LT Capital Gains are what, 15%? So yeah, capital gains will eat up 15% of your profits, but at least there are profits! Would you rather have 85% of something or 100% of nothing? I never understood the "don't do that because you'll have to pay taxes on it" argument. By all means avoid theft of your property by government, er "taxes", at all costs, but don't not make the decision to seek higher returns because you'll have to pay taxes on them. Your adviser just wants to keep that money under management, thus the inherent conflict of interest with most investor-adviser relationships.
I think your big tax hit will likely be liquidating your IRA. Transferring from an IRA to a 401K is a bit weird and contrary to the usual advice, since it mainly will limit your options.

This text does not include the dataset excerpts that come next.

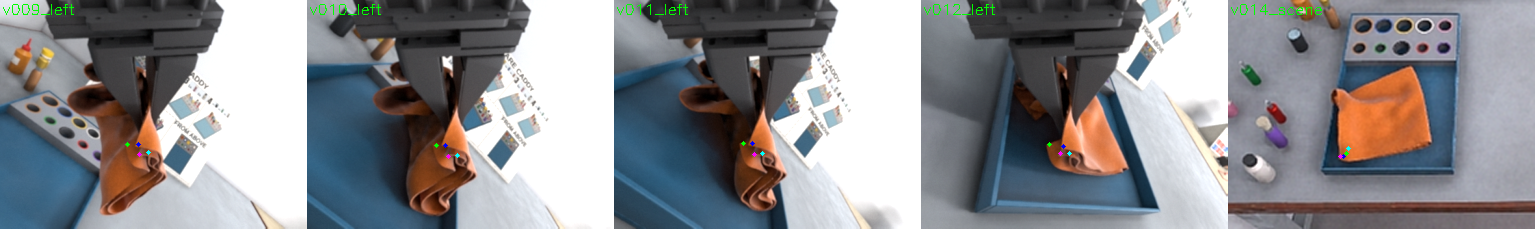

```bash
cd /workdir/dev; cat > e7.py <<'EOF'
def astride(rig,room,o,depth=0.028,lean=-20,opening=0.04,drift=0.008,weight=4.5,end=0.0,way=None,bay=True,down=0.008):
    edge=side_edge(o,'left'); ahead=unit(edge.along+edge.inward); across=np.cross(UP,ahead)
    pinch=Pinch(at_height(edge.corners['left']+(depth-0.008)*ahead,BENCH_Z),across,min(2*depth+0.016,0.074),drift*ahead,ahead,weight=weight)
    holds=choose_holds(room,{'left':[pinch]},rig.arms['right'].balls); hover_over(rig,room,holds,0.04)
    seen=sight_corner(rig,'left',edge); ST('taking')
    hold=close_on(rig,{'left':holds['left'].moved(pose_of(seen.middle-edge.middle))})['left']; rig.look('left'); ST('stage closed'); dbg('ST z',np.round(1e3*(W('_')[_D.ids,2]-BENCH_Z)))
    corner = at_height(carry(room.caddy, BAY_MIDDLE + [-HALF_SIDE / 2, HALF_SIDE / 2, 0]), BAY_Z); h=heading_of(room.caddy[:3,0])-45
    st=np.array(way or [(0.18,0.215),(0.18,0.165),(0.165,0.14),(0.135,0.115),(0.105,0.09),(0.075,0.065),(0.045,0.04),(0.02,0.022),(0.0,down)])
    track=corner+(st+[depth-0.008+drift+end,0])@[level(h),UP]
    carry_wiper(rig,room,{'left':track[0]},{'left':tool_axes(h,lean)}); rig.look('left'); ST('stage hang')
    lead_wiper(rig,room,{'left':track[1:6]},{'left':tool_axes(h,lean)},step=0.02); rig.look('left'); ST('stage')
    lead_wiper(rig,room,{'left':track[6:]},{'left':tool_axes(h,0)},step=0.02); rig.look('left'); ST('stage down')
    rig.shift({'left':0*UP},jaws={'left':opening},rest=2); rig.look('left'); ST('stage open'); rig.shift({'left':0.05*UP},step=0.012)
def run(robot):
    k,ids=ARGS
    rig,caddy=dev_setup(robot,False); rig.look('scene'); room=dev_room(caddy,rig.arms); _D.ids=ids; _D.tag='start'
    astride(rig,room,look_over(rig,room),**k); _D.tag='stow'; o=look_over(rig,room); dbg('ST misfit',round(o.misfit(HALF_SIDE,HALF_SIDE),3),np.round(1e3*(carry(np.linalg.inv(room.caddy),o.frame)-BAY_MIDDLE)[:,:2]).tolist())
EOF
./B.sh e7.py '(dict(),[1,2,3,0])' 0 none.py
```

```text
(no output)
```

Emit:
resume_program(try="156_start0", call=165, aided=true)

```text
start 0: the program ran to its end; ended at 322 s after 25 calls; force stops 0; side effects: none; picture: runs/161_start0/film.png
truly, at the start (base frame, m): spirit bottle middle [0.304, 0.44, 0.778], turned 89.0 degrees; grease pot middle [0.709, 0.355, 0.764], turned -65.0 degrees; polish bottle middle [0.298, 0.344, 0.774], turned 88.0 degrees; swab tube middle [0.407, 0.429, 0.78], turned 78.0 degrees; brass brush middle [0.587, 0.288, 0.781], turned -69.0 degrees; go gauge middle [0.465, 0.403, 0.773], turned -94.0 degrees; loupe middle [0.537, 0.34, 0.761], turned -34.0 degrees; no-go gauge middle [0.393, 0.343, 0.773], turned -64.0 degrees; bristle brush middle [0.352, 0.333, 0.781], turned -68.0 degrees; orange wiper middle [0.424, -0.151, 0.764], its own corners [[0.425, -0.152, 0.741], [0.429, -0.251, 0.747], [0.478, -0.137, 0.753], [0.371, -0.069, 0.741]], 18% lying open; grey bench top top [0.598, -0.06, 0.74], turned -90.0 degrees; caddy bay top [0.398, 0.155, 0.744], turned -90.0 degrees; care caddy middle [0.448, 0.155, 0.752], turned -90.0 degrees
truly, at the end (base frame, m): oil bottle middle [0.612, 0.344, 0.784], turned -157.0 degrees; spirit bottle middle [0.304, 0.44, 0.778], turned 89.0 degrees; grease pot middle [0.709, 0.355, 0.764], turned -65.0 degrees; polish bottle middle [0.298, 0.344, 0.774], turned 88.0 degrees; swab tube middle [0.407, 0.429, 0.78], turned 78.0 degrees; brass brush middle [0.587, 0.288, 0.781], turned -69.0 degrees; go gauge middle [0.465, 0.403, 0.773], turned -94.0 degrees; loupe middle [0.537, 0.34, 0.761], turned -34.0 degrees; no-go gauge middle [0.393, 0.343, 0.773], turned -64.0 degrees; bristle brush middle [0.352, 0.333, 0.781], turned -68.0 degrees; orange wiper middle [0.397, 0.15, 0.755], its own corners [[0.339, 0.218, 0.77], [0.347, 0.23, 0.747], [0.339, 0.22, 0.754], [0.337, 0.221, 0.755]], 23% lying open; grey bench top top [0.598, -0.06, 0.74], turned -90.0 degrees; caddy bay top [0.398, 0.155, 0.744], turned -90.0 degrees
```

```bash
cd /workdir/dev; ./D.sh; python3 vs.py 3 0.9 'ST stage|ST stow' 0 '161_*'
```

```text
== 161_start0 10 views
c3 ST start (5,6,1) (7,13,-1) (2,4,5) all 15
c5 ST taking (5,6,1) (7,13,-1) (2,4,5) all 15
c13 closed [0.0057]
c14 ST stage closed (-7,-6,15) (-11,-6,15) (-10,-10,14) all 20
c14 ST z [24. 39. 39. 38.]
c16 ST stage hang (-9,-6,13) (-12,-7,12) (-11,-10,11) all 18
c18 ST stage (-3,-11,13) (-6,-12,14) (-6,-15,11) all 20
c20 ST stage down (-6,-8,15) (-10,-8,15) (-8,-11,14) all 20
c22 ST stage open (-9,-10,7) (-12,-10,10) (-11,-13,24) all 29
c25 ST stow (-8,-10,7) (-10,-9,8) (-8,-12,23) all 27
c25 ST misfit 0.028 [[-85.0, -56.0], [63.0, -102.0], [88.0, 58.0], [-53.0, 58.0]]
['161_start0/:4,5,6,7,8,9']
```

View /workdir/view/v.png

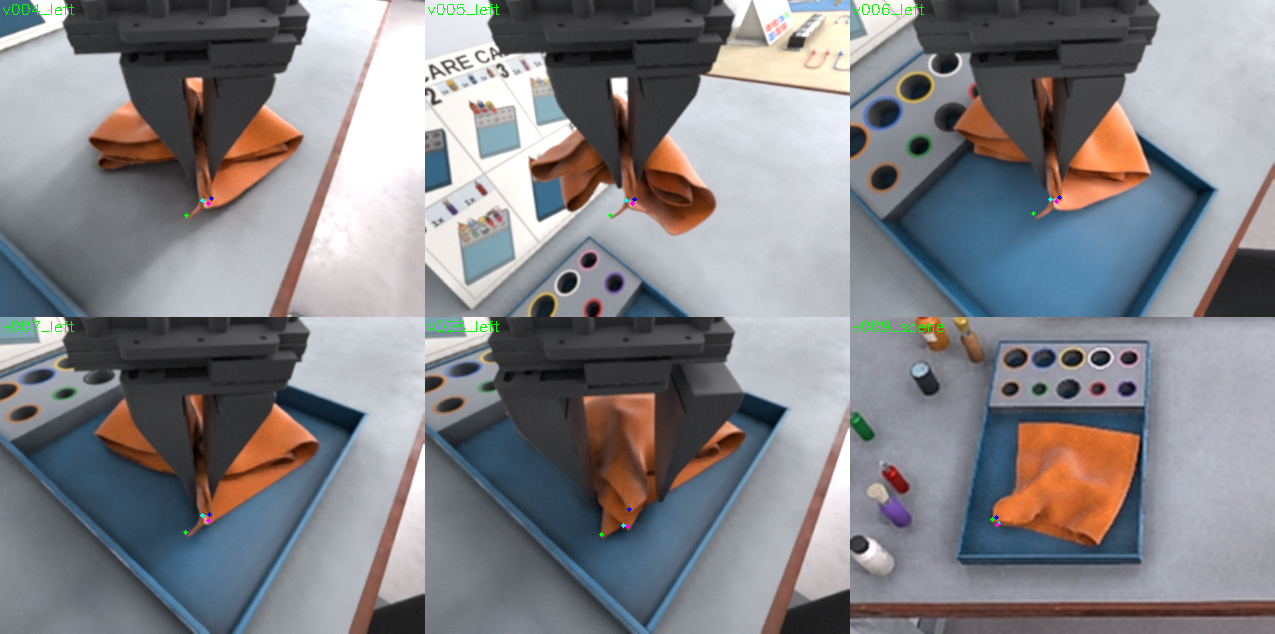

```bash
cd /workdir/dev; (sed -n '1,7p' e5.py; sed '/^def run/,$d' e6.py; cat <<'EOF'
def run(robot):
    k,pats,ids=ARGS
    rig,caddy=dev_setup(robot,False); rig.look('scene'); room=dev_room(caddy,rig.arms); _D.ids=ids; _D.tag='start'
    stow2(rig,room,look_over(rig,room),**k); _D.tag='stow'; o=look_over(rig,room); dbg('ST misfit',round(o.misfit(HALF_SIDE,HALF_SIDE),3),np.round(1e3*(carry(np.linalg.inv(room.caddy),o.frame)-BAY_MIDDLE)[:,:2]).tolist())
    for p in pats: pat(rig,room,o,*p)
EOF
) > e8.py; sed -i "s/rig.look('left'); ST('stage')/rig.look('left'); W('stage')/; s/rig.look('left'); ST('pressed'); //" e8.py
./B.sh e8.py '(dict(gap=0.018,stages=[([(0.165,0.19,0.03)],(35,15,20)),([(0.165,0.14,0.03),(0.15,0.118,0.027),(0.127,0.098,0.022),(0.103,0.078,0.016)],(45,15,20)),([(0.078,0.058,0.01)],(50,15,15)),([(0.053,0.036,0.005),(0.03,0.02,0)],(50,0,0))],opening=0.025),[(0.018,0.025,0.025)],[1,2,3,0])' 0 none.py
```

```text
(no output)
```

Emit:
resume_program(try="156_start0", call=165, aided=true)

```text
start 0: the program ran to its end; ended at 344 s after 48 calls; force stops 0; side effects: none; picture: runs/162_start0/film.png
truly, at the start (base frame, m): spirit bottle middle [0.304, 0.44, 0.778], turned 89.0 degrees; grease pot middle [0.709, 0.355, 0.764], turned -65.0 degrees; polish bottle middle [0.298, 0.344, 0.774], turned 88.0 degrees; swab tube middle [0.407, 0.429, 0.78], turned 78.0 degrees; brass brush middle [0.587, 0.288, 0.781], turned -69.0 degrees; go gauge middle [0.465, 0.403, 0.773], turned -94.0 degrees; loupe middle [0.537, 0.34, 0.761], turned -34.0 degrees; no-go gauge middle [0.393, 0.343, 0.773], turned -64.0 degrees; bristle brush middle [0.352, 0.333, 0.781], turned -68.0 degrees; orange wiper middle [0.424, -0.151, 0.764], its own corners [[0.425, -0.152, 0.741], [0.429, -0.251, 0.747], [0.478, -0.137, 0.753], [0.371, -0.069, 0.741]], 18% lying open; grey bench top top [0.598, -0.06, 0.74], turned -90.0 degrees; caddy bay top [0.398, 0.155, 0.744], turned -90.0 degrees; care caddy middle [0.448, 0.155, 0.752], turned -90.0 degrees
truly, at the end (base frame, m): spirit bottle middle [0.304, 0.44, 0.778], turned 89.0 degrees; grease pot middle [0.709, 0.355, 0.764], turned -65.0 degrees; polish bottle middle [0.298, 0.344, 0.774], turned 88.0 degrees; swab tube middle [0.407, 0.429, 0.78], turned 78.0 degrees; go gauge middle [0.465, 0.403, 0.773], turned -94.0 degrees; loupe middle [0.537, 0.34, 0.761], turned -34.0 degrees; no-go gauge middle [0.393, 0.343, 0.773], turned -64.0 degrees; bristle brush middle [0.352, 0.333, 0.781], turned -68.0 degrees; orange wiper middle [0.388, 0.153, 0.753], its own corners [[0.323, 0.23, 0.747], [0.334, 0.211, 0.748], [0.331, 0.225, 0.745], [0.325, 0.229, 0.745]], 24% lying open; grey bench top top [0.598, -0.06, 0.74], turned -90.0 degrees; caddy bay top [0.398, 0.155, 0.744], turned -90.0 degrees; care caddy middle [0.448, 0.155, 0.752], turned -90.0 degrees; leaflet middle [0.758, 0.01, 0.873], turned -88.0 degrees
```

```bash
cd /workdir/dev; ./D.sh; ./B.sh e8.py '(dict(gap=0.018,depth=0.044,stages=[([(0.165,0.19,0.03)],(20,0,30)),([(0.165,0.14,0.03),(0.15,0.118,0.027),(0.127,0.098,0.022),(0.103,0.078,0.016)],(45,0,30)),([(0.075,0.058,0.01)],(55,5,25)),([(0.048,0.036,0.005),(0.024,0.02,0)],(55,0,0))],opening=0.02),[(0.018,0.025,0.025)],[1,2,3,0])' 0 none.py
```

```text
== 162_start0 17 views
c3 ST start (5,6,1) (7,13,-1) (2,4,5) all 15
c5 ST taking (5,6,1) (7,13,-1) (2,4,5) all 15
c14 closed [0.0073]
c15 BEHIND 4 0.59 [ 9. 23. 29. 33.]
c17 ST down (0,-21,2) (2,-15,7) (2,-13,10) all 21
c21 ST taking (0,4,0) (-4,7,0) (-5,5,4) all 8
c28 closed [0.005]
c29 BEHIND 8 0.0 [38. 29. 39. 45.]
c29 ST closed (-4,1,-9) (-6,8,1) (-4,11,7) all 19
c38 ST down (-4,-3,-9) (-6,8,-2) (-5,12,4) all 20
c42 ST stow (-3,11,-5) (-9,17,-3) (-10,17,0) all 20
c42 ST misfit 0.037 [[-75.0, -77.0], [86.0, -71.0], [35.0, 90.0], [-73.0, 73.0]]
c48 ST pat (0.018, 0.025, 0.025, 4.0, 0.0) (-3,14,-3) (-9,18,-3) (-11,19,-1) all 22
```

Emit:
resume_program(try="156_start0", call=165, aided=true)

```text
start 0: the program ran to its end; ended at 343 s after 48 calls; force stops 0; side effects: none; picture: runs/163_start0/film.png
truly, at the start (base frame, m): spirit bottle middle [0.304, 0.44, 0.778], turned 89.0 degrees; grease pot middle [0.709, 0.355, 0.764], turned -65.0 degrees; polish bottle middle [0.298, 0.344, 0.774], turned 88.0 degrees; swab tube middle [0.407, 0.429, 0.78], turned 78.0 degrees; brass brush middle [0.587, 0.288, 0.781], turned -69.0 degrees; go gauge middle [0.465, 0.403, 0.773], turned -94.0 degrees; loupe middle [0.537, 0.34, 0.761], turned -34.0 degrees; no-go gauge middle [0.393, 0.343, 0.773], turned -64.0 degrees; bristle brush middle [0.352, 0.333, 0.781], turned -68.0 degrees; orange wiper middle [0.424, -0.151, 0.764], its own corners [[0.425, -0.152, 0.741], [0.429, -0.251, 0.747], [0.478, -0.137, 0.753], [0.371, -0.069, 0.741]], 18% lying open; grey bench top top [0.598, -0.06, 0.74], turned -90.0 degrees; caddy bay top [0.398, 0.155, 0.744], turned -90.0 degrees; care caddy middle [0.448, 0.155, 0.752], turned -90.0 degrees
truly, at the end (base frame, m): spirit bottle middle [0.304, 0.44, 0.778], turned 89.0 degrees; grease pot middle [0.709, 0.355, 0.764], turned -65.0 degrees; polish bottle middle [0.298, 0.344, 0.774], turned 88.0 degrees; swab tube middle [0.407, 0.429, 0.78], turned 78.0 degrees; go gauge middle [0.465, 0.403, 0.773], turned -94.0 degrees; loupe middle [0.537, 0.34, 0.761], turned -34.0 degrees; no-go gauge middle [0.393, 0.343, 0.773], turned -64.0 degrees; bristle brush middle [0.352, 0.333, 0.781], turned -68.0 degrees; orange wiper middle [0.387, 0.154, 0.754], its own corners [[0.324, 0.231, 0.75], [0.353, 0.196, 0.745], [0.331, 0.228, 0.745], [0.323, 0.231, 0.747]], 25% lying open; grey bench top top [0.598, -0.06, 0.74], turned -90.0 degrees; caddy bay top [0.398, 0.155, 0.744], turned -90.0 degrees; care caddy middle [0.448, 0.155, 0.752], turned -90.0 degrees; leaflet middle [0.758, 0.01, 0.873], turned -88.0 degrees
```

Unless the goal is to borrow against the 401K.
Assume your marginal tax rate is 30% between federal and state taxes your 100K IRA balance is 60K factoring in the 10% penalty.
Let's say you get 10% return on your investment, so that is 6K. Wait you have to pay taxes(30%+15%(self-employment rounded down)) - that just turned into 3.3K.
So after one successful flip you are almost 10% behind leaving it in your 401K(the after-tax value is 70K). It would basically take 3 successful flips - just to break even.
I realize that a lot of flips make more than 10%, but a lot also make a lot less.
Real estate in general is tax-advantaged, but flipping is not. Cashing out 401Ks is probably the worst tax move possible.
Buy property this year. Slap some paint on the walls. Rent for 12 months. Do your retail remodel and sell the property 12 months and 1 day later - this would be a way to avoid ordinary income and FICA since after 12 months the deal is considered long-term hold. At this stage you will have cap gains, but much less than earned income taxes in the alternate scenario...
That advice is coming from a poor person. I hope you owe millions in taxes. That would mean you could send me a nice birthday present. Your advisor should be pushing you to be successful.